Voltamos a publicar texto do Maj Brig Ar da Reserva Wilmar Terroso Freitas, da coletânea Ideias em Destaque, do INCAER - Instituto Histórico-Cultural da Aeronáutica. 
Boa leitura. 
Bom domingo!

UM VOO QUE PASSOU... 
UMA SAUDADE QUE FICOU: 
A ÚLTIMA MISSÃO DO
T-6D 1545

Naquela manhã do dia 28 de fevereiro de 1975, decolaram, da Base Aérea de Belém, para uma longa viagem, os NA T-6G FAB 1557 e T-6D FAB 1545, pilotados pelo Tenente-Aviador Jair Kisiolar dos Santos e por mim, tendo, como mecânico, o Segundo-Sargento Isaías.

O T-6G do líder possuía instrumentos de comunicações e navegação, mas o T-6D – onde eu voava solo, pois o mecânico estava no avião do líder – tinha apenas um equipamento de comunicação em VHF (Very Hight Frequency), motivo pelo qual eu iria voando na ala do avião líder, como sempre foi comum fazê-lo, tanto em voos de instrução, como no emprego operacional de armamento ar-solo.

Seria um voo silencioso, pois eu não tinha um mecânico com quem falar de vez em quando, nem sinais de radionavegação ou broadcasting para sintonizar e ouvir, pela ausência do equipamento de navegação a bordo do 1545. Além disso, aquela não seria uma viagem normal, de rotina: seria uma viagem sem volta, pois as aeronaves NA T-6 Texan estavam sendo desativadas e deveriam ser entregues ao Parque de Material Aeronáutico de Lagoa Santa – MG (PAMA LS), responsável pelo apoio e pelo recolhimento daquele tipo de aeronave.

Eram os dois últimos exemplares do Primeiro Esquadrão Misto de Reconhecimento e Ataque (1º EMRA) em seu derradeiro voo. Aqueles dois valorosos T-6 (T-meia), agora “aposentados”, voaram por muitos anos, sobre as coxilhas e serras do Rio Grande do Sul, quando estavam no Primeiro Esquadrão de Reconhecimento e Ataque (1º ERA) na Base Aérea de Canoas – RS, até serem transferidos para a Base Aérea de Belém, ao início de 1973, como equipamentos fundadores do 1º EMRA (Esquadrão Falcão).

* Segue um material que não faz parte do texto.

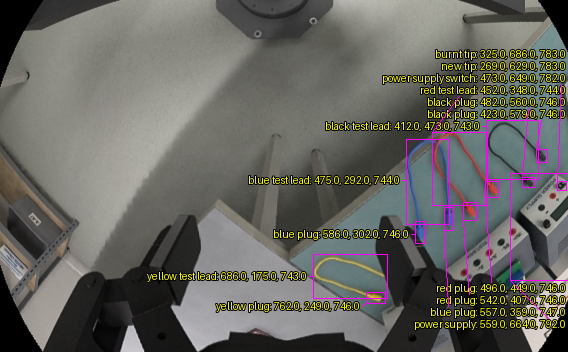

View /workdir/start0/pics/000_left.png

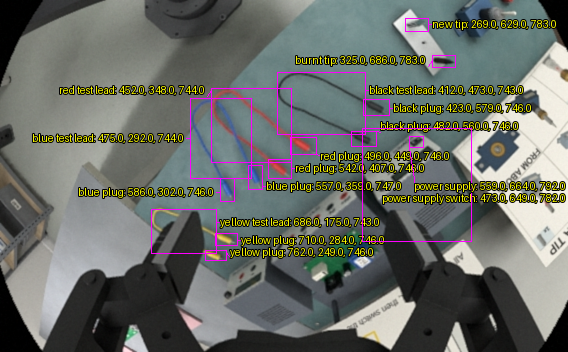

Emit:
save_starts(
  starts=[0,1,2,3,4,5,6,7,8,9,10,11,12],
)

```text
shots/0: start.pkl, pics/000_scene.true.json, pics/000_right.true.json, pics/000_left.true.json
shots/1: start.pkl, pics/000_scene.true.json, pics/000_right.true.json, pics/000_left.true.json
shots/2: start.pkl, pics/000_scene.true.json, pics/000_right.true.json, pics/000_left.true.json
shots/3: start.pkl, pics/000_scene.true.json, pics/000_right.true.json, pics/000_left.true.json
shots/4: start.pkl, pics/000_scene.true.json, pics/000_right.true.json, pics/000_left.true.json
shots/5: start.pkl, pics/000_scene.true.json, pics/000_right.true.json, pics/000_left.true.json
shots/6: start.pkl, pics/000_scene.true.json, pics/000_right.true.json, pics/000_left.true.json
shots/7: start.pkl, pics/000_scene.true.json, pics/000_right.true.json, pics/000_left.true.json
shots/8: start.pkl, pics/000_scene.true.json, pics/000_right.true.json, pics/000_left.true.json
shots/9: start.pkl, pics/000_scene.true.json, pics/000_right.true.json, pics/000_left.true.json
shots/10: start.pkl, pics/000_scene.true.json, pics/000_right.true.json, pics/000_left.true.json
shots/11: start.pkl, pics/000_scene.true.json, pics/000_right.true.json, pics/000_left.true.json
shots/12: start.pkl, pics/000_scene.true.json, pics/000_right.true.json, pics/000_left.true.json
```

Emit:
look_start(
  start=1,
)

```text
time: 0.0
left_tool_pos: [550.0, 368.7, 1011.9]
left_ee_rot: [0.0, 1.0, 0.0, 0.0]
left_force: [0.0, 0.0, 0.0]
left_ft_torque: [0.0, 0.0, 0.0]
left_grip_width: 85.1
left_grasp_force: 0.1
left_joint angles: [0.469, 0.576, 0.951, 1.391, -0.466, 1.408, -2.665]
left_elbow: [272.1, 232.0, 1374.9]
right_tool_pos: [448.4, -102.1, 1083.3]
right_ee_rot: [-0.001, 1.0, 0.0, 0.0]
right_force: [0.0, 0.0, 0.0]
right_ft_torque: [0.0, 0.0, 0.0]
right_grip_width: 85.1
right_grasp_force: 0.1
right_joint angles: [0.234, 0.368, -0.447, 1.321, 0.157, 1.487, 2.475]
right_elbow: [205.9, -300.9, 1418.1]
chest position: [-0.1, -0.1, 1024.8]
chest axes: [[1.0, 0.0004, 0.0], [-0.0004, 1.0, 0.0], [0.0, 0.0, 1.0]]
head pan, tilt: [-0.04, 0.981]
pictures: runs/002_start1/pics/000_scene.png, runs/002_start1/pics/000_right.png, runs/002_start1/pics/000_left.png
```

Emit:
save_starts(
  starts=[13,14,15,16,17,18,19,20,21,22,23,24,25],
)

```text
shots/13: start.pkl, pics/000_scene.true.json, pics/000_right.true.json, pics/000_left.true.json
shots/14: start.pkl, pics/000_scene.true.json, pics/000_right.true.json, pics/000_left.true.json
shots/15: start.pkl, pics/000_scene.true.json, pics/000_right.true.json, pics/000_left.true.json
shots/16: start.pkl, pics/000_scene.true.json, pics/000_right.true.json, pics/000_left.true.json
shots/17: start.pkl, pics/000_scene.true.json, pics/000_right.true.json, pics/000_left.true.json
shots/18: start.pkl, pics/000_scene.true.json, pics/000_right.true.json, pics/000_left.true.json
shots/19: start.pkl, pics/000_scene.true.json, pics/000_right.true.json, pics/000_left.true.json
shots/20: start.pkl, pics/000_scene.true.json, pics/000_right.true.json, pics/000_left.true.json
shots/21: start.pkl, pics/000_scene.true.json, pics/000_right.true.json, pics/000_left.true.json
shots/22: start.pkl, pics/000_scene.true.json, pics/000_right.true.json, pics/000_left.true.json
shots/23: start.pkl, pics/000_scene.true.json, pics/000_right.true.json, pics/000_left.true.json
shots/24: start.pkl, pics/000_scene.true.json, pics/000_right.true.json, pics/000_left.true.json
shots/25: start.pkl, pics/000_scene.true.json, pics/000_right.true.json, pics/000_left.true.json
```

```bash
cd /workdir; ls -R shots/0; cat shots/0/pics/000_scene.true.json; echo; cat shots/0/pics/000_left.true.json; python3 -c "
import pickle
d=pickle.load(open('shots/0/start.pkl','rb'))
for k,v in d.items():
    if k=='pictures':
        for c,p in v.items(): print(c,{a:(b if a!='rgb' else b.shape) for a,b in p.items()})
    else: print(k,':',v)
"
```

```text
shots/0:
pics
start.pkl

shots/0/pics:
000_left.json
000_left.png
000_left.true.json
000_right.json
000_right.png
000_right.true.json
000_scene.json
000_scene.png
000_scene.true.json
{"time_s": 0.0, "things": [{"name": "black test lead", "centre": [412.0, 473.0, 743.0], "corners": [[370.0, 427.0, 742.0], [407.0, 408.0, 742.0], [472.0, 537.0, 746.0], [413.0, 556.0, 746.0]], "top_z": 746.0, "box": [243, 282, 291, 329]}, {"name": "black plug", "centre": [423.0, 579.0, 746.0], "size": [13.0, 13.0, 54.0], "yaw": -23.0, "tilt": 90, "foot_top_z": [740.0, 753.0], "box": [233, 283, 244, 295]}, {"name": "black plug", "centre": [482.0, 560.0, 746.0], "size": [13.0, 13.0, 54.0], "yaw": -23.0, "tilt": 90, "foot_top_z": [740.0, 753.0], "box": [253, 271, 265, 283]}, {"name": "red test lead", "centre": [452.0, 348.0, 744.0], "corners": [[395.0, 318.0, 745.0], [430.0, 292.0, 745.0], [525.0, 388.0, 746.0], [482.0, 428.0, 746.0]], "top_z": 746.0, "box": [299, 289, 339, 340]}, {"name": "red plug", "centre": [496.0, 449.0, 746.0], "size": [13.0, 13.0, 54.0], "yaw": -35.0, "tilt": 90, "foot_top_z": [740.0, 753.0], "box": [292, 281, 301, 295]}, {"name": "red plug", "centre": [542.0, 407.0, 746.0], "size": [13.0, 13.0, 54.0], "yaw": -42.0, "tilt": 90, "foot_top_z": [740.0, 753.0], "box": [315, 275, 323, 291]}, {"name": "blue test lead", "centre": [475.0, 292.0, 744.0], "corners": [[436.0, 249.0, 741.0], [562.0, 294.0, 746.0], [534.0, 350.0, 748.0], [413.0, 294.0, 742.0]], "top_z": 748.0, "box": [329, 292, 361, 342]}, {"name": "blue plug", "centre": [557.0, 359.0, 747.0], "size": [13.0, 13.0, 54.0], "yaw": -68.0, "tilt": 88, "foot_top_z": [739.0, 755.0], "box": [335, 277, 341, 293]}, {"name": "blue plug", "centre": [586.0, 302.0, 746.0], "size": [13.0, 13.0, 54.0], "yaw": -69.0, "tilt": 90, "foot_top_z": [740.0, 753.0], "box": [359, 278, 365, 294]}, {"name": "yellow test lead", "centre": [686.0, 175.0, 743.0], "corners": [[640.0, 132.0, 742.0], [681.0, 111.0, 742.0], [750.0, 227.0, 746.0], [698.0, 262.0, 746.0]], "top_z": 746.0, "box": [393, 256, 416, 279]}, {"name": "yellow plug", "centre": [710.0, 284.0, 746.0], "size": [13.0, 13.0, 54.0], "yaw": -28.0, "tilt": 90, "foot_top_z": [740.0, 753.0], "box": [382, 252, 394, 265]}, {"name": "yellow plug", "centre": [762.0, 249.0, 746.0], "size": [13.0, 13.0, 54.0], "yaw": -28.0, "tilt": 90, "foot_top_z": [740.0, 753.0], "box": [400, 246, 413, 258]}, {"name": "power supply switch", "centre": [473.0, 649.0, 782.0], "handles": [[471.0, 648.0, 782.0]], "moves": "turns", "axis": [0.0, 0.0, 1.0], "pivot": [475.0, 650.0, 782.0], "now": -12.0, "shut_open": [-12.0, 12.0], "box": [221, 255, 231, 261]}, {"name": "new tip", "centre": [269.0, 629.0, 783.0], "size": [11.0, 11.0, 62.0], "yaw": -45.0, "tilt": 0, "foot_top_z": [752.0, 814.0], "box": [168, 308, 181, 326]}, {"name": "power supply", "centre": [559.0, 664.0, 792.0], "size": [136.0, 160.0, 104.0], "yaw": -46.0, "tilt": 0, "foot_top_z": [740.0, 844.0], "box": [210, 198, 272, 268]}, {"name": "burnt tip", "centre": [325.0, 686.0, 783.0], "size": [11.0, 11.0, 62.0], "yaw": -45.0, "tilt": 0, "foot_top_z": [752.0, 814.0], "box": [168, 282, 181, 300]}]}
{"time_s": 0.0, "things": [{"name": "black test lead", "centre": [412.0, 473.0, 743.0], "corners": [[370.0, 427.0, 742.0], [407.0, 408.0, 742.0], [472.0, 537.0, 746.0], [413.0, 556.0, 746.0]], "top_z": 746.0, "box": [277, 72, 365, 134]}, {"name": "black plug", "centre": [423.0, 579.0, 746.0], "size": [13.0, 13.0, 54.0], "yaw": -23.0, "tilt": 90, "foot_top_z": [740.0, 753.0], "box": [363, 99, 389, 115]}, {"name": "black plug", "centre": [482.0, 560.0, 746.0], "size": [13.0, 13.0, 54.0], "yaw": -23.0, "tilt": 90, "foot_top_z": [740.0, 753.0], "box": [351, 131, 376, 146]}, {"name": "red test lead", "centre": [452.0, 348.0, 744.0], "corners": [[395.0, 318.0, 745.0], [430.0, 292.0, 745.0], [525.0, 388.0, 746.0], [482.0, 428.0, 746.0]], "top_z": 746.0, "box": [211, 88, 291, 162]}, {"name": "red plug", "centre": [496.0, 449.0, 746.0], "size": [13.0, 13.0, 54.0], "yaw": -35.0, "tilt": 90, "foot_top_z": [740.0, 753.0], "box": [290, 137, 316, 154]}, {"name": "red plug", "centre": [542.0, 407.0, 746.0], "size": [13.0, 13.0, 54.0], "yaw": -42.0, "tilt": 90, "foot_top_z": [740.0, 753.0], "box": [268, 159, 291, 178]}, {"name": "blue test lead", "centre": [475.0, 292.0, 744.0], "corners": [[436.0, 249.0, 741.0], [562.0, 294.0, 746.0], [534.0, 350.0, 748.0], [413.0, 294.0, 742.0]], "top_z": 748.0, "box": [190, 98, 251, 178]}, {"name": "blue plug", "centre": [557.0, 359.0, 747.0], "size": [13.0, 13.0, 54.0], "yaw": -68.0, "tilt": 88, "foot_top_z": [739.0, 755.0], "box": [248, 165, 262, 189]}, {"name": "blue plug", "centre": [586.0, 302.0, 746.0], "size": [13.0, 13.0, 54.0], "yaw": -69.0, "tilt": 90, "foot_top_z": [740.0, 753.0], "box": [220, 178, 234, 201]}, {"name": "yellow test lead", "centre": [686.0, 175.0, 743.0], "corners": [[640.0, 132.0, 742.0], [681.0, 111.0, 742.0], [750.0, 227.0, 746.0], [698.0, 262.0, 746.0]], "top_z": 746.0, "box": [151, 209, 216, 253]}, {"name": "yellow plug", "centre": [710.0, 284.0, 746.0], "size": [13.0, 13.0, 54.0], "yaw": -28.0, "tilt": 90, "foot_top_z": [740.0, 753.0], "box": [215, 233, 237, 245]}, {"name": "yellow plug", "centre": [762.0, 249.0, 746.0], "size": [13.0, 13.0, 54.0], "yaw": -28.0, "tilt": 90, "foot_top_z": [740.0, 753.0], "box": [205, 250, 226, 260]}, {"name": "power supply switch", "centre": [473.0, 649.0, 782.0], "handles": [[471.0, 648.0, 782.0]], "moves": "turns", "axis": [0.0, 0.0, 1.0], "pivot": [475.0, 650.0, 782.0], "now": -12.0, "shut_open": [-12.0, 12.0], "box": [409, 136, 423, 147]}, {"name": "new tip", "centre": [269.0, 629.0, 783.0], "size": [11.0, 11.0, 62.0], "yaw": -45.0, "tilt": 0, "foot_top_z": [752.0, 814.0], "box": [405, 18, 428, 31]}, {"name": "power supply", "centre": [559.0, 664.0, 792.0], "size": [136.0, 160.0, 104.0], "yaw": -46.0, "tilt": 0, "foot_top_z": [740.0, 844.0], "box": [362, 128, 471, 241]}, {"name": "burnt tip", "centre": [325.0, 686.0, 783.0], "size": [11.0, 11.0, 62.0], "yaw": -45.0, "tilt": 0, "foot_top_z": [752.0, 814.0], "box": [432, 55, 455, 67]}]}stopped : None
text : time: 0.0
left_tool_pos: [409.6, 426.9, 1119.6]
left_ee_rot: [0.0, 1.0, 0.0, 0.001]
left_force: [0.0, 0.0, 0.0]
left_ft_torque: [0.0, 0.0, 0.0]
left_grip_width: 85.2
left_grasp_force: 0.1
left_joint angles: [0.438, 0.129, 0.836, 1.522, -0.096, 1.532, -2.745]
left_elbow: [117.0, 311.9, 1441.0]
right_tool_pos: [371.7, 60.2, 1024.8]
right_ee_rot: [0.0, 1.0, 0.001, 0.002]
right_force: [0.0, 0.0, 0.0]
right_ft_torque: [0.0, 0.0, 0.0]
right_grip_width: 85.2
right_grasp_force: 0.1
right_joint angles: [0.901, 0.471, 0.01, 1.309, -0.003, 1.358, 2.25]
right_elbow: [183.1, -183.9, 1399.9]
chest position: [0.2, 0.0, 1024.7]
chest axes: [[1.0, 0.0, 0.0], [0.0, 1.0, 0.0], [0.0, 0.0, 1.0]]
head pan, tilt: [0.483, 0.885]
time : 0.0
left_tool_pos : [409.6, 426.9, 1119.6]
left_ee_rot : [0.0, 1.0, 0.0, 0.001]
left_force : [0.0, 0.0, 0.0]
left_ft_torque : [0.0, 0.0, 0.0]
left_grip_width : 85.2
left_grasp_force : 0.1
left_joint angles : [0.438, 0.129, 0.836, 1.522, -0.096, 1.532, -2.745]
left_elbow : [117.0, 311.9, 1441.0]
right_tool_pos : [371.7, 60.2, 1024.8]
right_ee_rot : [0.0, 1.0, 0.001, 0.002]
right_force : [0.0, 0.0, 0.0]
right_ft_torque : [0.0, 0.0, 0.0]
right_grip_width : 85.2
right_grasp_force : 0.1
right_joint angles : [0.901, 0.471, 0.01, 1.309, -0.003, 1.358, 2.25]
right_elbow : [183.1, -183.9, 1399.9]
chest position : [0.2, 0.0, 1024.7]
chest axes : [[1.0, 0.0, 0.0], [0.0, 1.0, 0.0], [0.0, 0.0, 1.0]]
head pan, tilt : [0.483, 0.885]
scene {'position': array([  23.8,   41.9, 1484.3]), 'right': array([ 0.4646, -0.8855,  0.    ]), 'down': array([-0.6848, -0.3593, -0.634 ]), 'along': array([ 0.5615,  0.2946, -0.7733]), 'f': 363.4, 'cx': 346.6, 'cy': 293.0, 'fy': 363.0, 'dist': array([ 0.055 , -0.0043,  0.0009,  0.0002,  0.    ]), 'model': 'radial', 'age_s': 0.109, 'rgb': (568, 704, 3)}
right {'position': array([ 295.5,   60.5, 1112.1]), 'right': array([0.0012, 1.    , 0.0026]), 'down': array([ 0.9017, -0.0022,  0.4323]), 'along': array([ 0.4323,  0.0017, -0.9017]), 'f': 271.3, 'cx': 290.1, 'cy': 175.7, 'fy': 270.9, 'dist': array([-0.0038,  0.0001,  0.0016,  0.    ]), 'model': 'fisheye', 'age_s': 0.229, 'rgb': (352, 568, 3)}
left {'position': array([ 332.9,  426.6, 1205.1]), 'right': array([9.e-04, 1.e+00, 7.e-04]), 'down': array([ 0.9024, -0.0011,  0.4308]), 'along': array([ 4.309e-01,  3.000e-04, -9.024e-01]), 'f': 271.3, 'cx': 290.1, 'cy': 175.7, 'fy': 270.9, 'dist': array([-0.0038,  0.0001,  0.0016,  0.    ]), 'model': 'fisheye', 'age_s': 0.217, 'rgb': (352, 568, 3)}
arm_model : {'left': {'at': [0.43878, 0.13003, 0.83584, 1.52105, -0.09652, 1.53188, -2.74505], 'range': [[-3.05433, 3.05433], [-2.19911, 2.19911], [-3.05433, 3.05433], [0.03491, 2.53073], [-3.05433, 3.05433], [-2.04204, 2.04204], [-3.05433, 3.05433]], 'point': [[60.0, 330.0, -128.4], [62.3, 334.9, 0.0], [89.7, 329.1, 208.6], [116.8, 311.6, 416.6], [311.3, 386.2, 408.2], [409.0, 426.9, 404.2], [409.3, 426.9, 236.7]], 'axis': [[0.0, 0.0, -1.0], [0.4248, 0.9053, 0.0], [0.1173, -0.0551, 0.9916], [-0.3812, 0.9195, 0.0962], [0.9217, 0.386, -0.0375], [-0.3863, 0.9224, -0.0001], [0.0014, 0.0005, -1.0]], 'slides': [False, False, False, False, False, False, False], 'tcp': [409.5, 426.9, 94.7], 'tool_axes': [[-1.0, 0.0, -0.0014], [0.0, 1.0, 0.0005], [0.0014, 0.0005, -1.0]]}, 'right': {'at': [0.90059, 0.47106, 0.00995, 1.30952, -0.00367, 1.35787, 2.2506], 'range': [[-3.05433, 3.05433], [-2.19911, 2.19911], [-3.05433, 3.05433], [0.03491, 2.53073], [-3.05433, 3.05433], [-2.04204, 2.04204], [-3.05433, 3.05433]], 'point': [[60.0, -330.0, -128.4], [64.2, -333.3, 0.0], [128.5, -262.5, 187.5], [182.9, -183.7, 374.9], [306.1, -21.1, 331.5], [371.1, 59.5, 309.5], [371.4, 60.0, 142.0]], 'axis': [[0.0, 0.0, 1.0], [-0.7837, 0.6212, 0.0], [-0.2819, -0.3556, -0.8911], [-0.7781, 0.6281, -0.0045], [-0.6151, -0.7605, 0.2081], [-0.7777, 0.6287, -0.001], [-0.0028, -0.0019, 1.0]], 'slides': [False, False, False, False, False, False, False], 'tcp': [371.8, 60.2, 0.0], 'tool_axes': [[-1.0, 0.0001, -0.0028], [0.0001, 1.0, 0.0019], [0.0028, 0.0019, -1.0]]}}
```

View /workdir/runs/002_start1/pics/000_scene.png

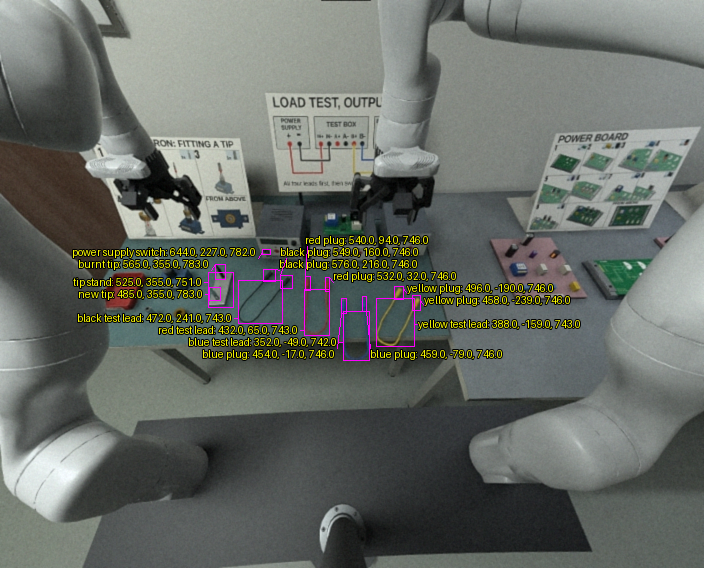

Nos dois últimos anos (1973 e 1974), os T-6 sobrepujavam os naturais ruídos e harmoniosos sons da imensa selva amazônica, com o ronco dos seus possantes motores Pratt & Whitney R-1340-AN1 de nove cilindros radiais, arrefecidos a ar. Para o jovem Tenente, os longos voos, geralmente a baixa altitude, sobre a floresta, tendo, como referência, apenas o sinuoso caminho dos rios, as escassas ilhas e os lugarejos ribeirinhos, geravam uma sensação de liberdade e de poder, reforçados pela solidão da cabine e pela espetacular Amazônia que “desfilava” sob as nossas asas, mostrando-se intocada, imensa e bela.

Após decolar na ala e ir para a posição de Ataque Dois (1), já na proa de Marabá, primeira escala prevista, e ainda sem ter a noção clara de que aquela seria uma missão histórica em minha caderneta de voo, refleti, “com meus botões”, que aquele T-6... 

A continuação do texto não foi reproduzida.